The group’s revenue increased by 31% year-on-year to R2.04-billion, while earnings attributable to shareholders improved by 25% year-on-year to R171-million, from the prior year’s R137-million.

Headline earnings a share were up 19% to 137.8c and earnings before interest, tax, depreciation and amortisation were 24% higher year-on-year at R278-million.

The company’s order book grew by 10% to R2.2-billion.

CIG subsidiary Consolidated Power Projects (Conco), which contributed 85% of CIG’s revenue, increased its revenue by 35% year-on-year to R1.72-billion.

The subsidiary successfully executed R600-million worth of work on seven REIPPPP Round 1 projects, with an additional R270-million of work still to be delivered in the next year.

Further, while negotiations regarding the awarding of work on REIPPPP Round 2 projects were ongoing, CIG had already secured orders of R290-million out of a potential R500-million.

Conco continued to focus its attention both in South African and across the African continent, where it aimed to contribute to sustainably meeting the continent’s growing electrical demands, CIG said.

“The current order book of Conco and higher-than-expected levels of bidding and tenders awaiting adjudication will contribute to the group’s sustainable growth path in South Africa,” CIG CEO Raoul Gamsu commented.

Meanwhile, the group also expanded its protection and automation offerings and extended its services to other market segments across the African continent.

The division was separated into a standalone business with an independent strategy and growth prospects. This independent division was expected to grow over the medium term and, should it be successful, would have a material impact on the protection and automation division in 2015, CIG stated. 

Further inroads were made in the operations and maintenance division to service the highly technical maintenance requirements of wind farm developers and original-equipment manufacturers, while the building materials division had another successful year and expanded in line with a moderate pick up in the sector, CIG said.

Continued progress was also made in the rest of the African continent and significant contract wins were achieved in Tanzania, Kenya, Uganda and Zambia, while Ghana and Angola continued to develop. 

“A growing population, together with increasing urbanisation and purchasing power, will increase our opportunities across Africa.
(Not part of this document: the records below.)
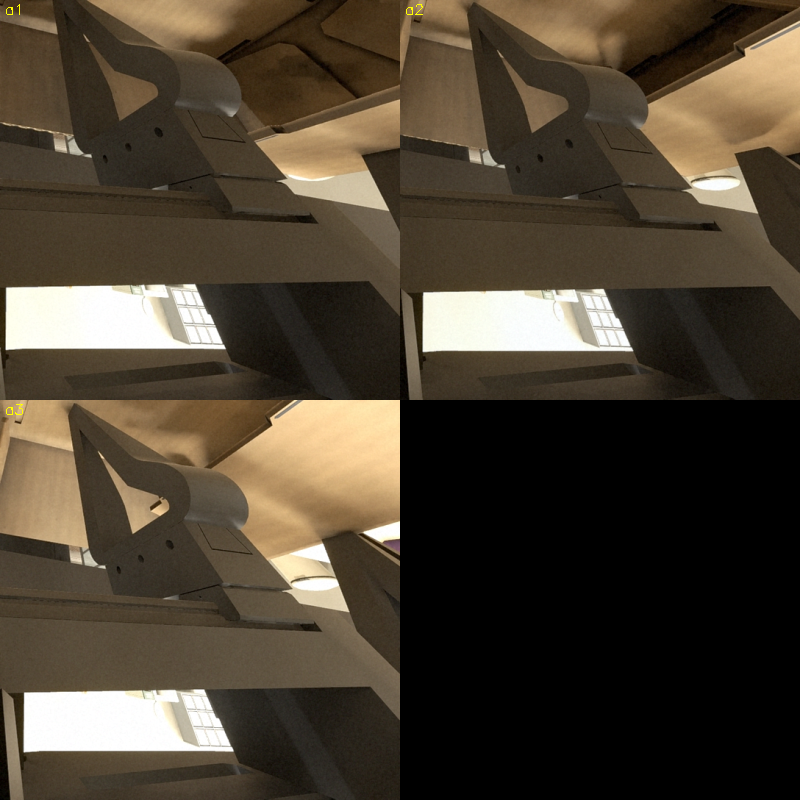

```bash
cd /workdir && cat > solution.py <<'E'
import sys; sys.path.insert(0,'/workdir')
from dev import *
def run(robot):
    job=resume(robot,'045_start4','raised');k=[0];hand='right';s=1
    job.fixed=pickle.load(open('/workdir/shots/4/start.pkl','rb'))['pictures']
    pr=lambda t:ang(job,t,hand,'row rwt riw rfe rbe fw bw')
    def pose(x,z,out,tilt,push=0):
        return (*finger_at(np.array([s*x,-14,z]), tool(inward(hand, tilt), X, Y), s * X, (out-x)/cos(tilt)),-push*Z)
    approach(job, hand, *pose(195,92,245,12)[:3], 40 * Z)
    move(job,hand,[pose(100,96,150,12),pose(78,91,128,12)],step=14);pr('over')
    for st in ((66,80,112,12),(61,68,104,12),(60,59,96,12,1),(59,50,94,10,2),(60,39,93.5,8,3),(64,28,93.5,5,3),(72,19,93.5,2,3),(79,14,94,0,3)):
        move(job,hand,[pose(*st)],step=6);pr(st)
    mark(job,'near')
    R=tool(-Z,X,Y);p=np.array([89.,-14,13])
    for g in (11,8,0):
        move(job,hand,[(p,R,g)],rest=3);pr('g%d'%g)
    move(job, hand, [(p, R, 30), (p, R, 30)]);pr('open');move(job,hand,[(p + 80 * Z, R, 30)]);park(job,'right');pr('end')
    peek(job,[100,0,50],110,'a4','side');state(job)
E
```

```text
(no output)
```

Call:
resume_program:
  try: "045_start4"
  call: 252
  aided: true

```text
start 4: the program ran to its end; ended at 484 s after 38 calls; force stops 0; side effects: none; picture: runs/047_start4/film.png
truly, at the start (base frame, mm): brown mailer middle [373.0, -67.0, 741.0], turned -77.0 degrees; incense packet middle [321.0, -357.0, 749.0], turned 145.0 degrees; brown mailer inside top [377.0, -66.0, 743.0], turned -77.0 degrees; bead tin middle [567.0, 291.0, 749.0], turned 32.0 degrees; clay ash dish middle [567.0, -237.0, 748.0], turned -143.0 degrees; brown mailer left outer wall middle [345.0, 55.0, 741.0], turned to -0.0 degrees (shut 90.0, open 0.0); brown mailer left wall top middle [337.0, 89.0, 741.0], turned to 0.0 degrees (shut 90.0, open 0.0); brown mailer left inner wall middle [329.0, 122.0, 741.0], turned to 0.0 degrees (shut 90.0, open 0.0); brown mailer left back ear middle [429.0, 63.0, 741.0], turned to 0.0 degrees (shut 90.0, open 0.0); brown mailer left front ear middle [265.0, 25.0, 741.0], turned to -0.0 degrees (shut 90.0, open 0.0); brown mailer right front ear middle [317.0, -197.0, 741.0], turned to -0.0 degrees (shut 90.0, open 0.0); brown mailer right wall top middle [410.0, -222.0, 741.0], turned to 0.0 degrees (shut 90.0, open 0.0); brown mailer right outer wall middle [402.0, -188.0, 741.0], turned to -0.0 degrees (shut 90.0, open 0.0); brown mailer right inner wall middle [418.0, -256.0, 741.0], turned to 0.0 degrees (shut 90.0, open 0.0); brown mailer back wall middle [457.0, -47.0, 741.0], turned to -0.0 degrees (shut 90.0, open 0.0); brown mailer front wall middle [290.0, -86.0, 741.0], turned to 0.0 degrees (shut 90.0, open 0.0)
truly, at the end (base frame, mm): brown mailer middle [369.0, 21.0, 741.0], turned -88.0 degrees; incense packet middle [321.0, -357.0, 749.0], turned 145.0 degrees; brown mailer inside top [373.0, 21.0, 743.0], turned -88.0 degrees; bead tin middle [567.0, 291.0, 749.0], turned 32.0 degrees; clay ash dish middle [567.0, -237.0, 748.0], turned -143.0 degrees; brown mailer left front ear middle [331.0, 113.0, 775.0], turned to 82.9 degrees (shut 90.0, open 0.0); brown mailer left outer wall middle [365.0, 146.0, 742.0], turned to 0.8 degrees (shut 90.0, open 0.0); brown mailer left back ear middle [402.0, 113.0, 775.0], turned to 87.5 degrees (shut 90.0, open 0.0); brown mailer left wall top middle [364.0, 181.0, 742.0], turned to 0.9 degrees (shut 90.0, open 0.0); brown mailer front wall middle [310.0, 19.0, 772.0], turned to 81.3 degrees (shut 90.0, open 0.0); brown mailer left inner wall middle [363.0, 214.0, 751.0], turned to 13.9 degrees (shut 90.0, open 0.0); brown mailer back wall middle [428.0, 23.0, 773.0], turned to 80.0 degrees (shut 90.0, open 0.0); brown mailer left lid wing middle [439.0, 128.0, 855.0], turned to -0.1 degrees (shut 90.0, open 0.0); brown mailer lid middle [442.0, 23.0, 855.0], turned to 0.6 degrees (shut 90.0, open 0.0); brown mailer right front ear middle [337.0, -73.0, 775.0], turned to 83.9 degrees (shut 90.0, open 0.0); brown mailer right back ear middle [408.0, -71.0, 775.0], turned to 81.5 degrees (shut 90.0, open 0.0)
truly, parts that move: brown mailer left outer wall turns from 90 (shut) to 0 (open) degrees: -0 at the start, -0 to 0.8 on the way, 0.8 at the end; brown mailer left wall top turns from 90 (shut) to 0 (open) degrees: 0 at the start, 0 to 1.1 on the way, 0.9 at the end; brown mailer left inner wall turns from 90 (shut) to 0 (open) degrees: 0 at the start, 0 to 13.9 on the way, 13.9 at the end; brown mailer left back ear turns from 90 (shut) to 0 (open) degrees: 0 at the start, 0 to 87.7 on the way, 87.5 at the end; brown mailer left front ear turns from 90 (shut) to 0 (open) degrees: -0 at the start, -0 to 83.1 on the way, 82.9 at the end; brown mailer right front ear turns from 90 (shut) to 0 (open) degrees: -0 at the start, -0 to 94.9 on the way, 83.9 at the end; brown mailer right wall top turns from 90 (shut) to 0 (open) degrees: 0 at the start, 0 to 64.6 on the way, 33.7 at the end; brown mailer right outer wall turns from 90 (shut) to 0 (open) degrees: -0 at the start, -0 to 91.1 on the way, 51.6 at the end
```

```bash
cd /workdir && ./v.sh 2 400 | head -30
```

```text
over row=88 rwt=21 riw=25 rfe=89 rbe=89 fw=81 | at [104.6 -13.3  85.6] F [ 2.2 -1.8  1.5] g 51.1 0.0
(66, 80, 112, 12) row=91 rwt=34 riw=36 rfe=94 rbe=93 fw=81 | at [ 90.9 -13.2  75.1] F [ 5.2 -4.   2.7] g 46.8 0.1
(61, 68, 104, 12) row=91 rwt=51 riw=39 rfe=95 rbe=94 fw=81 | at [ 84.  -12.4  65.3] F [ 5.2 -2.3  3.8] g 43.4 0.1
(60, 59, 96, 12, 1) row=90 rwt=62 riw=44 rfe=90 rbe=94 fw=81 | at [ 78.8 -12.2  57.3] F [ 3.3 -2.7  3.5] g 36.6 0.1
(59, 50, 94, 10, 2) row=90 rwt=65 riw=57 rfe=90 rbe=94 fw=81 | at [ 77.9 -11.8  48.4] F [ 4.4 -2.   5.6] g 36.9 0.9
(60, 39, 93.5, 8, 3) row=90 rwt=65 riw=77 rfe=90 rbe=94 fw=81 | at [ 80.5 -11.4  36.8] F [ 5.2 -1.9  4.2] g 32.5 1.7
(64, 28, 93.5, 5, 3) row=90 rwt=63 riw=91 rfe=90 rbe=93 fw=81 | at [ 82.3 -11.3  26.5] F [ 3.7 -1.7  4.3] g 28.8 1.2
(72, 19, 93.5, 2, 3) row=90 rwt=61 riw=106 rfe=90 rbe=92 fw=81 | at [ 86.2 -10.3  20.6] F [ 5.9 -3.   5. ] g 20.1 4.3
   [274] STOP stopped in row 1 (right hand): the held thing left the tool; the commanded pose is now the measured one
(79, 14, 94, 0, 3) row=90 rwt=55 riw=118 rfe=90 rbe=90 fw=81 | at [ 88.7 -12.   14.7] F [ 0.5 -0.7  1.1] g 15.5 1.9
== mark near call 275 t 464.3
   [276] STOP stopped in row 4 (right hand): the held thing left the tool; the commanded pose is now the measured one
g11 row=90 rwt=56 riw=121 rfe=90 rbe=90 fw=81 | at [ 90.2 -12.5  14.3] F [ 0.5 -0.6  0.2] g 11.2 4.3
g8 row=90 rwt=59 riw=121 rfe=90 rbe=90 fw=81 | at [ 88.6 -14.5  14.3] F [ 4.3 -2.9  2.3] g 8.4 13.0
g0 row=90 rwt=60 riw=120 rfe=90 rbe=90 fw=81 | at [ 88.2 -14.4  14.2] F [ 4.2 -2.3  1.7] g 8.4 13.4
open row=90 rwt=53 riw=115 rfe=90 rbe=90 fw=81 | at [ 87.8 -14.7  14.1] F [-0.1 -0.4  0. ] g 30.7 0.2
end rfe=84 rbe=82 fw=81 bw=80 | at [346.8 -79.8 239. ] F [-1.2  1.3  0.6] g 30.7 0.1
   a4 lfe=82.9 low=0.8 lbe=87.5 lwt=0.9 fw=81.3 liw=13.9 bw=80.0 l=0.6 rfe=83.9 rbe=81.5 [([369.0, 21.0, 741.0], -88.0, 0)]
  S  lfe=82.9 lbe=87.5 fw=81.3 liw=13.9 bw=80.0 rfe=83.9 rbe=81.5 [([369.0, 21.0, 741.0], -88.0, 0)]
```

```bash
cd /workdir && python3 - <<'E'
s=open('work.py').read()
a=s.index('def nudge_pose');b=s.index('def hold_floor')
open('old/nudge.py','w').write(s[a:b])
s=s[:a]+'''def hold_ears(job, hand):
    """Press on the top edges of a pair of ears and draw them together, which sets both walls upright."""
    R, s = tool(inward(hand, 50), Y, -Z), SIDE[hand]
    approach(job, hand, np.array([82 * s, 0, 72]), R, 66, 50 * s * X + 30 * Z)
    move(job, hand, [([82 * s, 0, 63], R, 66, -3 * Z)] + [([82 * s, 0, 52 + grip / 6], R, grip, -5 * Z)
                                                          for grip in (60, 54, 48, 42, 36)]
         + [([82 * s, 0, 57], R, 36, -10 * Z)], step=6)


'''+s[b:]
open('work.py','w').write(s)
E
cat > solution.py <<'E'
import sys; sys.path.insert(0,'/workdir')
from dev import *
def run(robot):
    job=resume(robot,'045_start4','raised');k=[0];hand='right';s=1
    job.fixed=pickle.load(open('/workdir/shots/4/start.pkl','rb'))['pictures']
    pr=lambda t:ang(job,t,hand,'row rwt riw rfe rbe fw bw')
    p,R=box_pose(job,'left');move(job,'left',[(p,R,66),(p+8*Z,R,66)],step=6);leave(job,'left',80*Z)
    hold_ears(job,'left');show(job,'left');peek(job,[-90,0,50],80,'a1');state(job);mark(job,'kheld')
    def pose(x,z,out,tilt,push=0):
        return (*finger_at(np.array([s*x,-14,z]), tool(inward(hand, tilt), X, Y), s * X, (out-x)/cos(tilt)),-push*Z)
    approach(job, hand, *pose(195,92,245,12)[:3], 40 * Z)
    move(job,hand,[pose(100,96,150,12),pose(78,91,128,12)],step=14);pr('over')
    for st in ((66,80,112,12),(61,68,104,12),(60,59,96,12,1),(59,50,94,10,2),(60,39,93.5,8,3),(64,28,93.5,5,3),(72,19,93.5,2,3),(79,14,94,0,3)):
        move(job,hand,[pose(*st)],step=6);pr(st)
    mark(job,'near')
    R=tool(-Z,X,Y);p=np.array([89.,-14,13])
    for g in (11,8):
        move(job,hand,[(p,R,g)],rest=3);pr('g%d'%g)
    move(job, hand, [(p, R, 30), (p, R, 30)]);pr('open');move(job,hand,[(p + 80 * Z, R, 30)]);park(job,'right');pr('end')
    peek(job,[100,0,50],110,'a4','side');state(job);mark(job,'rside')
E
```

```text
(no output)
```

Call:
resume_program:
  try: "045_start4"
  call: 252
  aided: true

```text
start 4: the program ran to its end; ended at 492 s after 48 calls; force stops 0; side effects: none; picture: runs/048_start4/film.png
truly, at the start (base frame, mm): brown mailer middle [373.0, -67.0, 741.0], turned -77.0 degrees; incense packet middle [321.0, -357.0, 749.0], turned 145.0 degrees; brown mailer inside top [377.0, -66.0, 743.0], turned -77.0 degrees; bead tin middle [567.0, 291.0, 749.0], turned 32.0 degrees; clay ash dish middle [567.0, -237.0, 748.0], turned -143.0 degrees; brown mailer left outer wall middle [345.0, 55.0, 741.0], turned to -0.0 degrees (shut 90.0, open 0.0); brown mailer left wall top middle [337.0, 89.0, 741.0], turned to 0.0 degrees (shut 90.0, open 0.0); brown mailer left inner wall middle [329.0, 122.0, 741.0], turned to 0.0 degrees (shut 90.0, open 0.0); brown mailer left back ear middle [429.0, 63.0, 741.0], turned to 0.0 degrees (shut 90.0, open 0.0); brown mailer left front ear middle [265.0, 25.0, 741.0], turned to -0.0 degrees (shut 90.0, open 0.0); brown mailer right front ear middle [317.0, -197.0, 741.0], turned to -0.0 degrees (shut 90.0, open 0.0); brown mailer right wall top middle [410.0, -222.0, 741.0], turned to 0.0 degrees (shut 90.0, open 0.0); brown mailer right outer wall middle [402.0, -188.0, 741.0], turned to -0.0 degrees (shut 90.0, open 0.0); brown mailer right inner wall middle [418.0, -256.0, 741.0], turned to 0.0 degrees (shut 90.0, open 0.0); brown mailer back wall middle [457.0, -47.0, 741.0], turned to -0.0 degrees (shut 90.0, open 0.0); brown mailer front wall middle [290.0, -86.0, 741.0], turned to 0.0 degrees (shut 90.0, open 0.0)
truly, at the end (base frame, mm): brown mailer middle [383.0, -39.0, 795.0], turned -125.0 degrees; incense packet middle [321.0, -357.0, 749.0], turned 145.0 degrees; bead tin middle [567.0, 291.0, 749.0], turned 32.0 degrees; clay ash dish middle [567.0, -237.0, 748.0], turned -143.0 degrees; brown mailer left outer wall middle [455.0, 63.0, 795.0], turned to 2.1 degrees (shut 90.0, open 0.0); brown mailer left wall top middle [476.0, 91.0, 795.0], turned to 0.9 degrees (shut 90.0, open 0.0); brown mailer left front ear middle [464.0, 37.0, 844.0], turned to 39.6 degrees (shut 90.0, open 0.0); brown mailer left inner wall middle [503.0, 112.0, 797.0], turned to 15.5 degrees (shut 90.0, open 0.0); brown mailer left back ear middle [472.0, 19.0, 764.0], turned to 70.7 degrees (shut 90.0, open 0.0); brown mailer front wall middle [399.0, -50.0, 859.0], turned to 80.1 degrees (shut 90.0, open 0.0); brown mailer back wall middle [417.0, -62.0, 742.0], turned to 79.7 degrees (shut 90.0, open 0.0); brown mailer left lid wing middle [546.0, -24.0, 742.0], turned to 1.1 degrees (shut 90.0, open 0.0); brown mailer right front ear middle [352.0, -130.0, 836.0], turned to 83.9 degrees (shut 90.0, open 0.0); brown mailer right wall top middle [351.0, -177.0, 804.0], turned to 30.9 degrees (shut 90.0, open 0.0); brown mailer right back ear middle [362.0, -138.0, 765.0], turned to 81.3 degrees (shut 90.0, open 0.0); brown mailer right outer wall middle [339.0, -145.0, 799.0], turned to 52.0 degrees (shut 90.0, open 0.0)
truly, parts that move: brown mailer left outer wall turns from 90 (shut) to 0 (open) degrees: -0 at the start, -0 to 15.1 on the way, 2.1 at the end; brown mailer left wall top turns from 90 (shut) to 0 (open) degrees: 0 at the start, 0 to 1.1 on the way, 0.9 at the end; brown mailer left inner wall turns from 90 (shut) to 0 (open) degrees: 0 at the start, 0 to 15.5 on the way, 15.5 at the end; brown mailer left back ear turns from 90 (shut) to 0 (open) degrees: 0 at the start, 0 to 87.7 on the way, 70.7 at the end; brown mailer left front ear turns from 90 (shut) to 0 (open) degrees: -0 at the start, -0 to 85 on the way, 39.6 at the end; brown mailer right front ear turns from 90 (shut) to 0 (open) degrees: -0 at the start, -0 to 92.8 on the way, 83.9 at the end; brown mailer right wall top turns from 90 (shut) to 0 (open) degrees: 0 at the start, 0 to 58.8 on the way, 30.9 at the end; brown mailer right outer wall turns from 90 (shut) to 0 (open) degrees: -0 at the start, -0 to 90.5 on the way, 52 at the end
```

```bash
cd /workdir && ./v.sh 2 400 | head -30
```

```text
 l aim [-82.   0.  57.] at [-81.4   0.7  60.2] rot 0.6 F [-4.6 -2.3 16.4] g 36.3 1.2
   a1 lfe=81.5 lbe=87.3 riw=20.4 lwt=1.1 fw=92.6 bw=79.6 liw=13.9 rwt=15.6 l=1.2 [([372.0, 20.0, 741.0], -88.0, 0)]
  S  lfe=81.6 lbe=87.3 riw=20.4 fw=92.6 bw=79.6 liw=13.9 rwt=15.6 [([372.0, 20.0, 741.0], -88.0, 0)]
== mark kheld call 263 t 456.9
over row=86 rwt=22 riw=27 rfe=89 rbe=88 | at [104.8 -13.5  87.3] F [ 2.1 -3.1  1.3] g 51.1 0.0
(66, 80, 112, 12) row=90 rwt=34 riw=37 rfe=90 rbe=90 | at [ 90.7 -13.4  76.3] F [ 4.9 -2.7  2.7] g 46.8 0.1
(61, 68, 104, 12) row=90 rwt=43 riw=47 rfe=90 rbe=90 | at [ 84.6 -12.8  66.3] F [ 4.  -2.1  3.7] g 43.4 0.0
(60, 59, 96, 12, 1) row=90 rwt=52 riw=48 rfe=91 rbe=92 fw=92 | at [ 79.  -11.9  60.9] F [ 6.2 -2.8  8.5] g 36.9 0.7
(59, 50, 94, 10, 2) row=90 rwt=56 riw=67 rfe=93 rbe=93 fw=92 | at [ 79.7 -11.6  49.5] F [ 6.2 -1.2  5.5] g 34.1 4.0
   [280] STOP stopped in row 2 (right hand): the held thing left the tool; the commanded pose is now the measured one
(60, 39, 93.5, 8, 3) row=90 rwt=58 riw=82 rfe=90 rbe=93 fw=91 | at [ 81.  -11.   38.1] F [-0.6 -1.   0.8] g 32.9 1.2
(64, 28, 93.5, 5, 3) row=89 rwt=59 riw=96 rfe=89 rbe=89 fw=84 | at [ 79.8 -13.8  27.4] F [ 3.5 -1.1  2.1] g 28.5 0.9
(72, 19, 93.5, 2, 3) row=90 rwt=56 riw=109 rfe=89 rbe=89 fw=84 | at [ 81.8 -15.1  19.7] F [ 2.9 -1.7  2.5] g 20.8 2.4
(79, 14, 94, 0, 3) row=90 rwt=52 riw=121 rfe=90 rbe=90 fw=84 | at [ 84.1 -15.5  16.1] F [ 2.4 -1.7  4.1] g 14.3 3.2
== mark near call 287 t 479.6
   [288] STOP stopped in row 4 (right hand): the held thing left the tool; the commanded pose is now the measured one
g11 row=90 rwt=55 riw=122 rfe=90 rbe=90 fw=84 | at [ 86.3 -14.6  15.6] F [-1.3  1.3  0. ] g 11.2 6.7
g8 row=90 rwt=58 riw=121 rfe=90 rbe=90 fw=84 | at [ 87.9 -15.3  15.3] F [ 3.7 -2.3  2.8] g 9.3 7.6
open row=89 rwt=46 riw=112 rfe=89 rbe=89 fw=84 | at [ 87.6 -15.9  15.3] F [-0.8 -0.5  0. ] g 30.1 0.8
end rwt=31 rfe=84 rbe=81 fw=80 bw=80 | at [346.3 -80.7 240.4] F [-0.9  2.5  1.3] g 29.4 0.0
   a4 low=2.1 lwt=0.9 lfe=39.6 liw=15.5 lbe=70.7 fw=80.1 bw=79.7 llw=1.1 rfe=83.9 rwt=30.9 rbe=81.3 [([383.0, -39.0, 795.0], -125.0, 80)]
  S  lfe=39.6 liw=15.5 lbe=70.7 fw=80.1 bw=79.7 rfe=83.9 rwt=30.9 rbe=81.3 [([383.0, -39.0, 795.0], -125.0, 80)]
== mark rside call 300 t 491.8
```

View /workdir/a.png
Consequently, our focus to position our divisions to tender and flexibly deliver high-value electrical projects into the African continent is also due to accelerate the groups’ growth prospects on the continent,” Gamsu added.

Meanwhile, CIG’s Saudi business successfully executed its first small project and the business has been selected for an additional R70-million project.

Further, the company’s acquisition of oil and gas waste management group Angolan Environmental Services (AES) was expected to be completed next month.

“Management has been involved with this business since December 2012 and is pleased with its performance, which is in line with our expectations. Had CIG equity accounted the results of AES for the eight months ended August, it would have contributed 18c of additional earnings a share,” CIG stated.

Meanwhile, the group was successful in raising R256-million of equity capital in May and R130-million of medium-term notes in August, with its debt-to-equity ratio remaining constant at 30%.

The capital was raised specifically to fund the high levels of organic growth in the electrical sector and to settle the AES acquisition.